Farewell 2011

Farewell 2011

So… It’s been almost 2 years since my last post. I’ve been busy since and haven’t had the urge to write anything until now. I’ve kept away, but I always knew that one day I would return to write in this blog again.

The past two years have seen me grow up to be a real adult – like, a lot. Post-school life has been much harder to deal with. In school, all I worried about was getting good grades – and being nice to people wasn’t part of the equation. Work life has been harsh these past years but I appreciate the lessons I have been taught. It isn’t easy to live in the real world, but what can I say? I’m a SURVIVOR.

Life has changed a lot for me. As some of you may know, my most beloved grandmother passed on two Sundays ago. She died very suddenly from a massive bleeding in her head (stroke). I never got to say goodbye, and this is something I regret not doing. I could have spent time with her beforehand but I was waiting till Christmas to do so. Sadly, my grandmother didn’t survive till then. Henceforth, my life will be very different because she is no longer in my life – and I am not sure I welcome the change.

15 years ago, I was deeply affected when my Grandfather passed away too. I was depressed in my pre-teen and most of my teen years because I just couldn’t get over his death. Till this day, I can easily shed tears just thinking about my Grandfather. With my Grandmother gone too, now I have more tears to shed and a bigger void left in my life.

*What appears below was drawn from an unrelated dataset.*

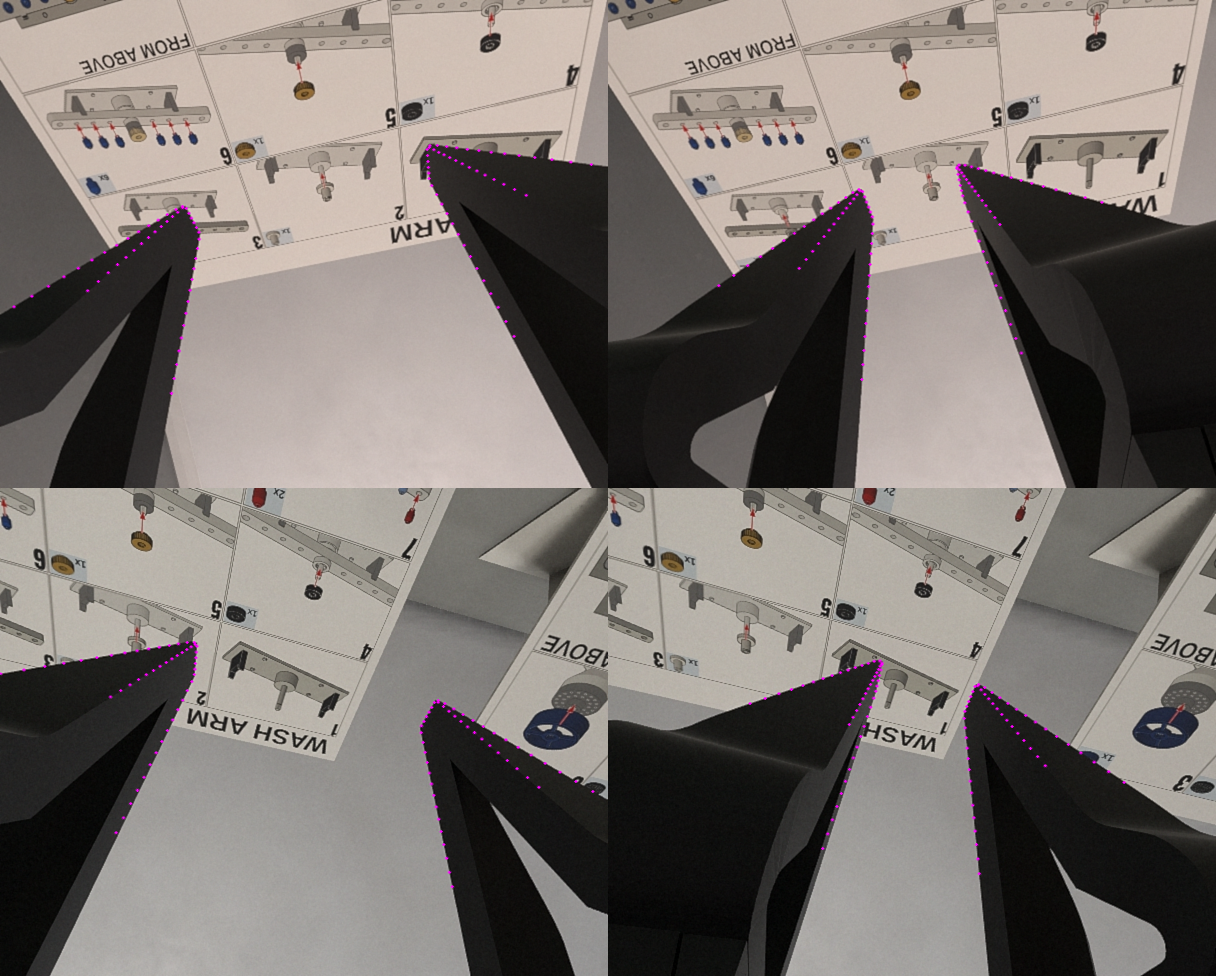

But I’m a survivor and I will keep pushing through all the adversities that are in store for me.

As part of my life lessons, I have been taught to appreciate what I have too. With all the talk of voids, I should also mention the fulfilments I have in my life.

My parents, family members (including extended relations), friends (including colleagues who have become friends) – These were the people I once took for granted because I was so self-centred, but in time, I have grown to treasure them. I am thankful for the guidance, the consolations, the love… I am blessed because all of you have blessed me with these. I should also mention my fantastic job and my very understanding boss. God has been kind to me.

I’ve had the privilege of travelling to many parts of the world and breathing in the cultures, history and cuisine of many a country. Getting to know other parts of the world really opens up my eyes. And this is something I will continue to do – travel.

It’s almost 2012, so let us bid farewell to 2011. I look forward to a new beginning and a new agenda. Time may heal all wounds, but my beloved grandparents will always remain in my heart… forever.

May blessings be upon all of you in the new year. Let us soldier on.